Le giornate del F.A.I. d’Autunno, giunte all’undicesima edizione, sono dedicate alle Scuole di ogni ordine e grado e hanno, dunque, proprio questo obiettivo: proteggere i beni artistici e naturalistici, sensibilizzare le persone al valore del patrimonio paesaggistico e monumentale e motivare alla mobilitazione attiva per proteggere il territorio a rischio.
“Studiare il paesaggio- ha aggiunto la prof.ssa De Seriis- è fondamentale per conoscere, rispettare e conservare, valorizzando il territorio e se stessi. Per tale ragione, l’appuntamento annuale con le giornate del F.A.I. è ormai consolidato ed anelato dagli stessi alunni i quali, anche quest’anno, hanno dimostrato, persino in auto-disciplina, partecipazione attiva ed impegno: attraverso tale iniziativa, gli studenti imparano, peraltro, a parlare in pubblico ed a mettersi in gioco, motivo per cui, al termine delle attività, ricevono l’attestato di apprendisti-Ciceroni”.

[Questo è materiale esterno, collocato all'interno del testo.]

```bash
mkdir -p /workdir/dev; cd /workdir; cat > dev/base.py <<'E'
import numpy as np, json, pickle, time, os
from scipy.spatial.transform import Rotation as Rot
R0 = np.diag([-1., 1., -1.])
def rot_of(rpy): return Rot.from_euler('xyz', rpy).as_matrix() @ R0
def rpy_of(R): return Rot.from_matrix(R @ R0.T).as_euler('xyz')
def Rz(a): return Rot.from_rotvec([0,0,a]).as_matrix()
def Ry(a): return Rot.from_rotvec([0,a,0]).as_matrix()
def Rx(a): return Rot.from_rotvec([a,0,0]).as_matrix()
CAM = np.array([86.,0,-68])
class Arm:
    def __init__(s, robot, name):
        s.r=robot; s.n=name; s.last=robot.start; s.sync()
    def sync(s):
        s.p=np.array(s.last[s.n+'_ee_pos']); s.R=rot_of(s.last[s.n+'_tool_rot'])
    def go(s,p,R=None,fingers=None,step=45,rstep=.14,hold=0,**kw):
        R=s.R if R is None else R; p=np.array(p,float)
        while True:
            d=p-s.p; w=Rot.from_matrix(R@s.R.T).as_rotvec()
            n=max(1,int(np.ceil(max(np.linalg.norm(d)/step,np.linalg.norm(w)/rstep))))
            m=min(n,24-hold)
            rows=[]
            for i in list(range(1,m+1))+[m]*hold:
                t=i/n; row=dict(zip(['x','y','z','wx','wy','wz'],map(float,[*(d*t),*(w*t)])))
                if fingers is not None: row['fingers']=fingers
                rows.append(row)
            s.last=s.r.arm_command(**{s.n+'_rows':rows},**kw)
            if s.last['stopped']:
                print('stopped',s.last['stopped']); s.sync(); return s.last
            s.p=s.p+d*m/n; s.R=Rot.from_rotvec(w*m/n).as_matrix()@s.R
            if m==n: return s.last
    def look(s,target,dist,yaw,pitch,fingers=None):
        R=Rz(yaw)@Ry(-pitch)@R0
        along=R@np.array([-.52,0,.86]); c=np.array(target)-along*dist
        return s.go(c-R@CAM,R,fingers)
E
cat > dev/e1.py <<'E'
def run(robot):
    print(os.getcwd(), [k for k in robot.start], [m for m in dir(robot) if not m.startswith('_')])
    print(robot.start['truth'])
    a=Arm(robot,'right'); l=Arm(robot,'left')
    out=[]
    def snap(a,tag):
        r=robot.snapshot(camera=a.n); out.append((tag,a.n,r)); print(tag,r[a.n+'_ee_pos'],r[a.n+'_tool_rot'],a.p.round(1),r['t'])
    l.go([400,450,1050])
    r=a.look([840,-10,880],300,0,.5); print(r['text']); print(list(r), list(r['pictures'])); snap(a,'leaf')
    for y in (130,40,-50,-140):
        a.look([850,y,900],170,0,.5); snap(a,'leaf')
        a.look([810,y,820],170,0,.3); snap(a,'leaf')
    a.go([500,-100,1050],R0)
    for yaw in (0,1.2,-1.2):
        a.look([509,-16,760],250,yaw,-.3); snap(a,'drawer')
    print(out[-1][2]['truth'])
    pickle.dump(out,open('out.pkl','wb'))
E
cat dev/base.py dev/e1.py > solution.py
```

Dunque, in linea con il principio-base che ispirò le idee di Elena Croce, figlia del filosofo Benedetto, e la conseguente istituzione, nel 1975, del F.A.I. grazie all’impegno di Renato Bazzoni, Alberto Predieri, Franco Russoli e Giulia Mozzoni Crespi.
“La conoscenza, frutto della curiosità e del desiderio di imparare- ha concluso la Dirigente del Fraccacreta prof.ssa Maria Soccorsa Colangelo- è imprescindibile per poter apprezzare e, quindi, riconoscere un valore a qualsiasi situazione: l’ambiente, in particolare, è la nostra casa, rappresenta noi stessi e, pertanto, ciascuno ha il dovere, in primis morale, di fornire il proprio sano ed utile contributo nella quotidianità”.